Hay veces que uno puede elegir, no siempre. Y no me atrevo a afirmar que sean las ocasiones en que experimentemos
En la novela La carretera, de Cormac Macarthy, un padre huye con su hijo pequeño hacia el sur para evitar que el invierno vuelva a agarrarlos sin chances de sobrevivir en circunstancias extremas: la catastrófica destrucción de la civilización, y de la naturaleza que le es consubstancia. Vagando entre seres y paisajes en ruina, el padre extrema su instinto de sobrevivencia mientras el niño le exige, hasta el final, “ser buenos”, ser “de los buenos”. Pero ¿qué cosa es ser de los buenos cuando todo proyecto colectivo se ha disuelto? Si el hombre busca salvar al niño del hambre y el frío, el niño exige que esa salvación tenga la forma de una interrogación abierta.
Sucede que existen buenas razones, verdaderamente buenas, para la servidumbre y hasta para morir. Este es el asunto, creo, al que remite la salvación. Sea que la utilicen los evangelistas para congregar, que refiera a alguien que hizo fortuna fácil, o constituya una estructura interna de ciertos usos laicos de la promesa, suponemos –con el padre y el hijo en la carretera- la existencia de una suerte de salvación atea.
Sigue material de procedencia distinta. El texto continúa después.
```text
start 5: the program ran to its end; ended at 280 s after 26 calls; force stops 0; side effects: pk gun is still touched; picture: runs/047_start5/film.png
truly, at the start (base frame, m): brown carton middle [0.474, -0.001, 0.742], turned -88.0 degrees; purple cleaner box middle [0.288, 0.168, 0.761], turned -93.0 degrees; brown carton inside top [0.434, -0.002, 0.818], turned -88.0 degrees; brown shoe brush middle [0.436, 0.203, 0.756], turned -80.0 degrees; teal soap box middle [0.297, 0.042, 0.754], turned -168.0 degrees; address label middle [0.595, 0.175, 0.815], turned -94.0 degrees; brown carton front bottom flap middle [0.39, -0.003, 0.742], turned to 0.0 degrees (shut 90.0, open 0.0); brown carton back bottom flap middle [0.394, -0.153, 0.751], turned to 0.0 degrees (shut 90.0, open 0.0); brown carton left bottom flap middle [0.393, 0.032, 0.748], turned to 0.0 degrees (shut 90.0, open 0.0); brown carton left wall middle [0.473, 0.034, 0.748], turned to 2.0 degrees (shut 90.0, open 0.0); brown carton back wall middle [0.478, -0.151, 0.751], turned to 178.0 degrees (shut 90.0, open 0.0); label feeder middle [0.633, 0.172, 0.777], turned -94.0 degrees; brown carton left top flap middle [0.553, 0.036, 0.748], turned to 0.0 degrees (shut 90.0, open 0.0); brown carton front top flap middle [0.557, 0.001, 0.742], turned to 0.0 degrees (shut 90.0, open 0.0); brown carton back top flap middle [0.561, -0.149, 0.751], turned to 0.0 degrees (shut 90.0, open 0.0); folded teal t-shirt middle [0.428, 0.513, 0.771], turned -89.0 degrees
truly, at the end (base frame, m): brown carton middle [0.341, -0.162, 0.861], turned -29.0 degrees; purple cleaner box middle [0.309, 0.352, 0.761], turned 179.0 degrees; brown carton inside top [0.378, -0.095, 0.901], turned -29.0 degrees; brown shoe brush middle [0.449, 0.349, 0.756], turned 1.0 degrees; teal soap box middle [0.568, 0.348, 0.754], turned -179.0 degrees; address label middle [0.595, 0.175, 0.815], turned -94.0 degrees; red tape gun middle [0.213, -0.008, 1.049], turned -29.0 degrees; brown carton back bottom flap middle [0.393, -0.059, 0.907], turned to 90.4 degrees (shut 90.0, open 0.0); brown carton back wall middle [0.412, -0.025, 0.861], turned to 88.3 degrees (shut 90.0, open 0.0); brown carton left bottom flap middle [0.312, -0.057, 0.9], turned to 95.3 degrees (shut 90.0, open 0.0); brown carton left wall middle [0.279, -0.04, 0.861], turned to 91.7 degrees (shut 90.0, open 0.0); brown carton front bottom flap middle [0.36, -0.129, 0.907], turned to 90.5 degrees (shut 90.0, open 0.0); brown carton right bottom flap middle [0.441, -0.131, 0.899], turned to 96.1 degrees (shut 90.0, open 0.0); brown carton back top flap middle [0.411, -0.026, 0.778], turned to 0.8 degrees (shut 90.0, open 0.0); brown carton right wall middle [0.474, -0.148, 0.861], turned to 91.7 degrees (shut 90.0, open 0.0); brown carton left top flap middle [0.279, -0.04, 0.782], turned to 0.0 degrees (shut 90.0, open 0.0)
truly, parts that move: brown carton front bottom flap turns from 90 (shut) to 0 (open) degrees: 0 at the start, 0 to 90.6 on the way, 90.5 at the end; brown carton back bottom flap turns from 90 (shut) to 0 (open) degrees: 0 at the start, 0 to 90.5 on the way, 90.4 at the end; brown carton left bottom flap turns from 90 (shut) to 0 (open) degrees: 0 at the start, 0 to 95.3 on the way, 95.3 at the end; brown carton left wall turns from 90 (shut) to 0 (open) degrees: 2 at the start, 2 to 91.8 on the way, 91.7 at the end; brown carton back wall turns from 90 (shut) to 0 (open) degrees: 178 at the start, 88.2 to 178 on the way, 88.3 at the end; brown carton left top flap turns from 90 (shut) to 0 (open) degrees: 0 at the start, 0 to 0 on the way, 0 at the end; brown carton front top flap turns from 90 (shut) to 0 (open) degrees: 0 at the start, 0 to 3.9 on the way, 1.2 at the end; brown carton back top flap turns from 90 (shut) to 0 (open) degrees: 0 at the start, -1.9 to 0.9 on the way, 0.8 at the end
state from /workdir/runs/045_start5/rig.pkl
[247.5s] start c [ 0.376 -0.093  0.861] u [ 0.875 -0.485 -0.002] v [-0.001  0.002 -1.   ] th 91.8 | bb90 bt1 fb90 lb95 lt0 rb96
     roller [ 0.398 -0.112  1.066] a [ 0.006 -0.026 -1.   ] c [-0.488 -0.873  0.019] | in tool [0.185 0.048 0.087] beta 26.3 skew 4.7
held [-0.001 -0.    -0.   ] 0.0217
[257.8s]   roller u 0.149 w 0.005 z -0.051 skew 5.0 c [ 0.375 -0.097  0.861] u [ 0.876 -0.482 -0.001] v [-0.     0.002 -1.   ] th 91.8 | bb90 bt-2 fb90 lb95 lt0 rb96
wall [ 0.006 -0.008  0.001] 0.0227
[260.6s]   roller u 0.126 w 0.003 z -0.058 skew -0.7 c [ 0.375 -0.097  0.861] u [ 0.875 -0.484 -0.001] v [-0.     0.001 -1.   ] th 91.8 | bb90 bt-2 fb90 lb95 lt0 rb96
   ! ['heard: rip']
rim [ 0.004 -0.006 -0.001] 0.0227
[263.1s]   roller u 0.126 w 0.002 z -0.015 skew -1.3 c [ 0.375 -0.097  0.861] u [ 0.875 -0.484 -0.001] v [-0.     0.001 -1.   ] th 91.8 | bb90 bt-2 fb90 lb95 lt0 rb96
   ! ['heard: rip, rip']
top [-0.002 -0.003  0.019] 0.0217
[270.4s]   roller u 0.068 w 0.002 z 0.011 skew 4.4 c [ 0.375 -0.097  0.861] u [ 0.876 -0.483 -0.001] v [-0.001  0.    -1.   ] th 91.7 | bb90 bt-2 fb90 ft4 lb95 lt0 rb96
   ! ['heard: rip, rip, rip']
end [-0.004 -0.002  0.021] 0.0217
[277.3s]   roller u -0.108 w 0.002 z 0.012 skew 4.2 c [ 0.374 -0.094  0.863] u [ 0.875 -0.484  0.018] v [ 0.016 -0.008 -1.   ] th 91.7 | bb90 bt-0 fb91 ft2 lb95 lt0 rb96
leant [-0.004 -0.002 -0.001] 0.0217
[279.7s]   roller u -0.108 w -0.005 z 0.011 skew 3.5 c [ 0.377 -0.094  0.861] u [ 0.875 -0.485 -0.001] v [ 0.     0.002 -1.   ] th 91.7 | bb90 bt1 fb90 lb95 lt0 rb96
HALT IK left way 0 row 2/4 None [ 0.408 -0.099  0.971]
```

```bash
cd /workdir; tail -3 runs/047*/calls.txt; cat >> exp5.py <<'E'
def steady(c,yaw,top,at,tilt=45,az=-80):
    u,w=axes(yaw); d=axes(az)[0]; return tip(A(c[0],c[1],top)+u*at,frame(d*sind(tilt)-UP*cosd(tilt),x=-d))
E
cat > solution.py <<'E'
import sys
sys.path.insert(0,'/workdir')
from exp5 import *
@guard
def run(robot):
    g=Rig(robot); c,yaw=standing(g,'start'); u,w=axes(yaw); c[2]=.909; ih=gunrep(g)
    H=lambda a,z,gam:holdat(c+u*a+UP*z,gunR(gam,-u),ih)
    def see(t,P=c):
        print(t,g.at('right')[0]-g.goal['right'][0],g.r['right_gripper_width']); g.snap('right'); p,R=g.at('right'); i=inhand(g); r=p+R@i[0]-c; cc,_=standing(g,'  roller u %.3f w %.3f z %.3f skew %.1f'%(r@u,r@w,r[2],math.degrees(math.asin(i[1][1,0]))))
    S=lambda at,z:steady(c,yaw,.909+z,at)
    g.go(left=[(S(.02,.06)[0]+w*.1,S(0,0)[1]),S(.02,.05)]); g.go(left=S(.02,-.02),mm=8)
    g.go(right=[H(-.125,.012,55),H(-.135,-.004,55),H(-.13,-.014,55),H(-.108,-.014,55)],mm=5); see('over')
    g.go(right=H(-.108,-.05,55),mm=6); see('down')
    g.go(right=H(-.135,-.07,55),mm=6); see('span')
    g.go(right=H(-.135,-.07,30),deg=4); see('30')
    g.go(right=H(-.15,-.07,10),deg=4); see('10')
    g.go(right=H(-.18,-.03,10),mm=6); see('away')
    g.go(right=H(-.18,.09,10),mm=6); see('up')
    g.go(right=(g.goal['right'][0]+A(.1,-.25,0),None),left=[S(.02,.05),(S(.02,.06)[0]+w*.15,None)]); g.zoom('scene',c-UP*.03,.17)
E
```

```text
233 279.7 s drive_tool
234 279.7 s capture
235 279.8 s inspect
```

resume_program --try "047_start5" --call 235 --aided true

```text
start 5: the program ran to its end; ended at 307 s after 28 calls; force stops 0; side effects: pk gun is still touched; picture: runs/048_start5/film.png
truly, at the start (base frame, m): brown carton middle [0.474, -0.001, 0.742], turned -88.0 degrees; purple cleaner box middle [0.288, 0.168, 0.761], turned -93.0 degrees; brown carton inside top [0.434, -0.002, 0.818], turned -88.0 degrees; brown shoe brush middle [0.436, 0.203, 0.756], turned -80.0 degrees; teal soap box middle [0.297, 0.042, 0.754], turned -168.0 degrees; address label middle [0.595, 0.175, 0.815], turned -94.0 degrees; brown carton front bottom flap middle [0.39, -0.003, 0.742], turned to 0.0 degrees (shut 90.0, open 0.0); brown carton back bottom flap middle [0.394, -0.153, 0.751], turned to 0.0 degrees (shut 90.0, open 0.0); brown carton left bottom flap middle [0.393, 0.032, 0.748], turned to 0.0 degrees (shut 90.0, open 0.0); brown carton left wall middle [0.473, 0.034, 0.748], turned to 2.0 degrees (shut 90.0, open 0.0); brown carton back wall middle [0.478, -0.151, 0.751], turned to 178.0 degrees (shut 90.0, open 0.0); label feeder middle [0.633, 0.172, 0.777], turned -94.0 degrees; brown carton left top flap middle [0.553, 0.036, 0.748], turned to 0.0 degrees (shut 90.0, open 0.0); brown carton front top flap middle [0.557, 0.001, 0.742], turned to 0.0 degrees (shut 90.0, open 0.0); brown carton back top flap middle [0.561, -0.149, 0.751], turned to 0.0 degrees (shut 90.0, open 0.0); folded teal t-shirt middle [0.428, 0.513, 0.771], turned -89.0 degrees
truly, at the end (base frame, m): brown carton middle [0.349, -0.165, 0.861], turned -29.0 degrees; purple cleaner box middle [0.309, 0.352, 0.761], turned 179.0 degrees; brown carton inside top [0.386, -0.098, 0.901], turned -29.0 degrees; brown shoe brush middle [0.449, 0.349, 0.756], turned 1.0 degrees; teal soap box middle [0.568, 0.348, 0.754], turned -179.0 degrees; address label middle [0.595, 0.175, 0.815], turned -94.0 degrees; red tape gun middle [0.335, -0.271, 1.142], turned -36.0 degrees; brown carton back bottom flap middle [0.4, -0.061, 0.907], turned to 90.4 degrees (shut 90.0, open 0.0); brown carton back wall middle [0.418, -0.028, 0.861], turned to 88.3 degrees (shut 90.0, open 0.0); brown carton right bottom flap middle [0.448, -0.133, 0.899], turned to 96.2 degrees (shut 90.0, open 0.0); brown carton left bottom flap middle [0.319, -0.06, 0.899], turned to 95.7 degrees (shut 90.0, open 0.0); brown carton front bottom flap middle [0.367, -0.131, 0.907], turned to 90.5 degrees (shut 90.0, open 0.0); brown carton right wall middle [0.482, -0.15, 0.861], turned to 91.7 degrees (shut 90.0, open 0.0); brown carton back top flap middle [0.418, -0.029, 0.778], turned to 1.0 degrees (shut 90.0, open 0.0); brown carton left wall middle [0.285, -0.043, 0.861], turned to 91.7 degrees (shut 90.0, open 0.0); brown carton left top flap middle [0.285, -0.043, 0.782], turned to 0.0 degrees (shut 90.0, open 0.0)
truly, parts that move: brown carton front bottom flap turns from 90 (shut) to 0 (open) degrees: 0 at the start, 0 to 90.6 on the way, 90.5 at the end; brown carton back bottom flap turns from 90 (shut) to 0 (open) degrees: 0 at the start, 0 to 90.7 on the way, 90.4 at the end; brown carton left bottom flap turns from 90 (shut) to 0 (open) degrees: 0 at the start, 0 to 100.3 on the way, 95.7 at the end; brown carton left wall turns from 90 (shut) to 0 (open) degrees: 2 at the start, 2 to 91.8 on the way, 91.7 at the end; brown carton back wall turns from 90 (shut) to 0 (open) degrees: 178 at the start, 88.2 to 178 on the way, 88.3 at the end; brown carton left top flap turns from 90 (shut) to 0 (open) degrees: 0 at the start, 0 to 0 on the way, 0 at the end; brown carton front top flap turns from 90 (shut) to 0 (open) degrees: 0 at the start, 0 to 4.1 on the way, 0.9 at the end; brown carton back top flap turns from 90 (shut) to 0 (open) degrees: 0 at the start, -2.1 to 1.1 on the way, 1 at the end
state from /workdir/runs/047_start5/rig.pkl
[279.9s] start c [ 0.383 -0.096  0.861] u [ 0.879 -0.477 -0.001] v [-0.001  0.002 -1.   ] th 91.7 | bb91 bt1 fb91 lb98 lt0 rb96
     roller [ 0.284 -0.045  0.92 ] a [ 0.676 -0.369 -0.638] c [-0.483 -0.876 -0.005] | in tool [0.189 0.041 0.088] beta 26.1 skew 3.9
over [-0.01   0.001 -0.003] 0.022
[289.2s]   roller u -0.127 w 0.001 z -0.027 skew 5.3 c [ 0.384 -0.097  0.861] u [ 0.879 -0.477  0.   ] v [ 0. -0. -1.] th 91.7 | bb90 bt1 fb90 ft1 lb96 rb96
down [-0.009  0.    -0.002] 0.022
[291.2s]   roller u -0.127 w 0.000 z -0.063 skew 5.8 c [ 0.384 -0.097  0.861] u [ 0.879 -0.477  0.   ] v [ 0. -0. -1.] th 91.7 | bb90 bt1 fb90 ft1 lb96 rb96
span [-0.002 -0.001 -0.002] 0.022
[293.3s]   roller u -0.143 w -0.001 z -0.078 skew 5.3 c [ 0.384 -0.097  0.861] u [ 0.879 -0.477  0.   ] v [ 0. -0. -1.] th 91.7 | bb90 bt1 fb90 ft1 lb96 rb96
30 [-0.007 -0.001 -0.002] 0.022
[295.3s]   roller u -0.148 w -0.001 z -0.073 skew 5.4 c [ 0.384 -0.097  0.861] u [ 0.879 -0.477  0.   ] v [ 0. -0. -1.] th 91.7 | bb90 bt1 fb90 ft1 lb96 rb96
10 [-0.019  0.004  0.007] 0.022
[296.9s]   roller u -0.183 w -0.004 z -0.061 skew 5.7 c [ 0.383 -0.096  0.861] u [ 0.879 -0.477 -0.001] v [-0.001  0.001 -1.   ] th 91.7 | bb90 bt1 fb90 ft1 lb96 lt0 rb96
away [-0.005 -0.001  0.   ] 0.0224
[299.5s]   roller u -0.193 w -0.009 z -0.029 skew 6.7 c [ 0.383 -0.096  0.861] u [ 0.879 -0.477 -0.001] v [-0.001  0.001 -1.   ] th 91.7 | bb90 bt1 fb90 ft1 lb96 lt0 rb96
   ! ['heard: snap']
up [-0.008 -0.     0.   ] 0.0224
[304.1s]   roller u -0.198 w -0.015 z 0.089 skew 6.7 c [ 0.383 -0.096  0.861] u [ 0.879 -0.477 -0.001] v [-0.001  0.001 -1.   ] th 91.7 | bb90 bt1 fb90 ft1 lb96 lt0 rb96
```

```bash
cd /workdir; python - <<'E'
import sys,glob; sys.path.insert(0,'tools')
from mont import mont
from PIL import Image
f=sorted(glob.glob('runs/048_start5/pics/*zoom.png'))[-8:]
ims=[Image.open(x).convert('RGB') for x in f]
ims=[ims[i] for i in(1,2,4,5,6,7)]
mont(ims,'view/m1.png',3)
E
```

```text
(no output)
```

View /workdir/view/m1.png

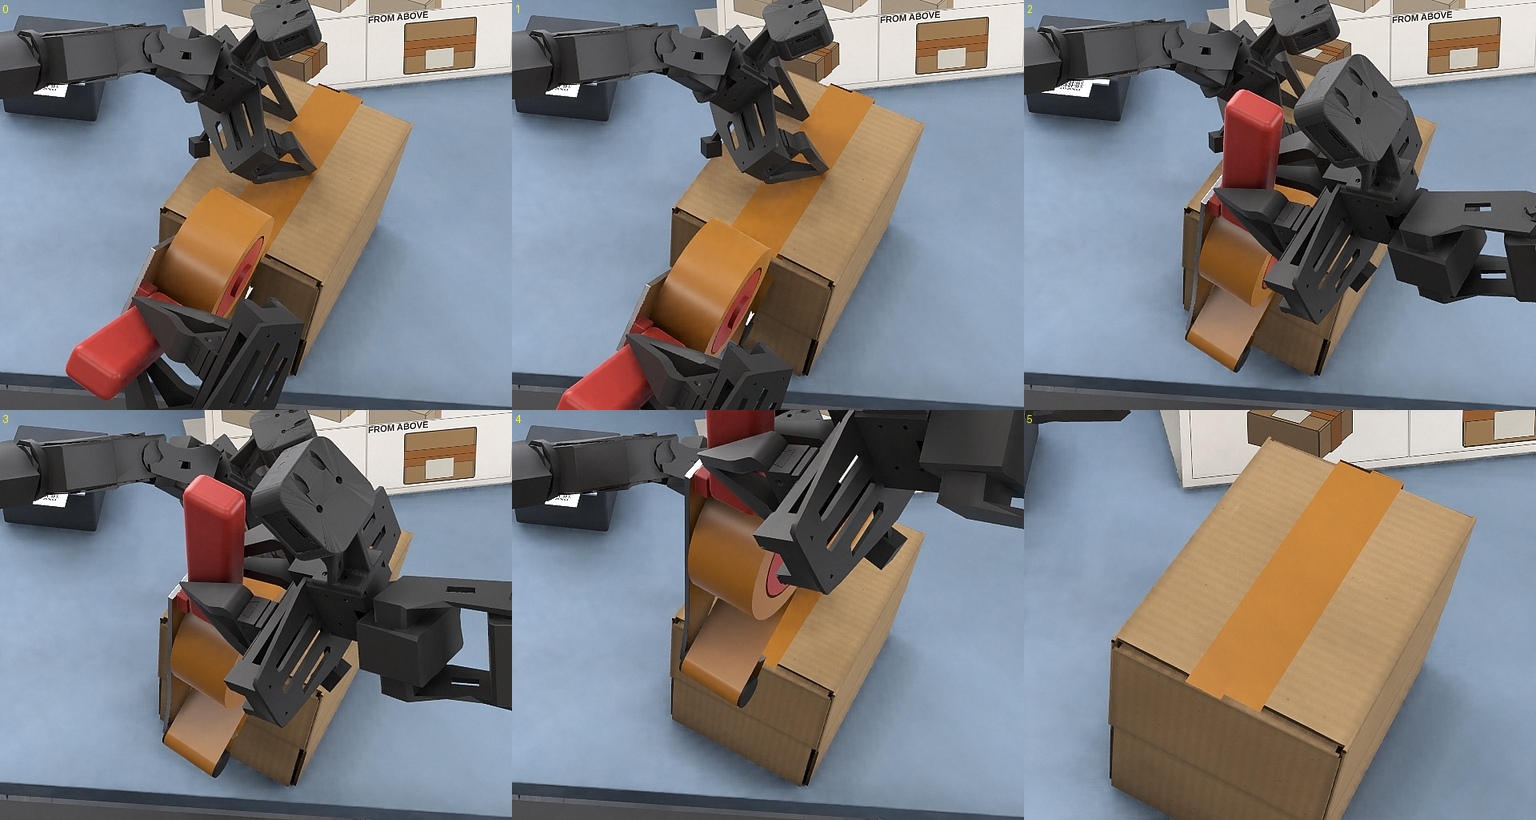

Para esta variante atea podríamos utilizar la expresión de rescate. Tan útil para describir una resistencia a las adicciones más pesadas (a las drogas, al alcohol, a las pastillas), o bien al destino de miseria, del choreo, o del laburo y de la banalidad. Si la adicción posee la estructura de la esclavitud (un objeto ajeno me da la norma de vida), el destino social encubre el peso de una condena certificada por las instituciones colectivas. Existen, como no, términos más finos como “emancipación”, pero los dejamos de lado por su (in)voluntaria remisión utópico-política.
Esos seres paradojales -resistentes ateos en busca de su salvación- no hablan de rescate en cualquier sentido, sino de un rescata/se: desdoblamiento del yo por el cual “uno” mismo puede salvar-“se”, o rescatar ese poder impersonal abismado.
Retornado de la perdición misma, y hecha con sus mismos materiales, la operación atea del rescate no parte de un sujeto fuerte o de ideales eternos, sin organizarse a partir de una activación esencial de una diferencia efectiva, cualquiera sea: se rescata el que aprende a dar (nuevo) curso a su resistencia.
Cuando lo político no incorpora esta dimensión salvífica, la palabra social desafectada forma parte de la condena misma, o de aquello a lo que es necesario aprender a resistir. Conatus en guerra: cuando tales resistencias aspiran a formas colectivas, ¿de qué clase de representaciones precisan? ¿Sólo la literatura nos apremia?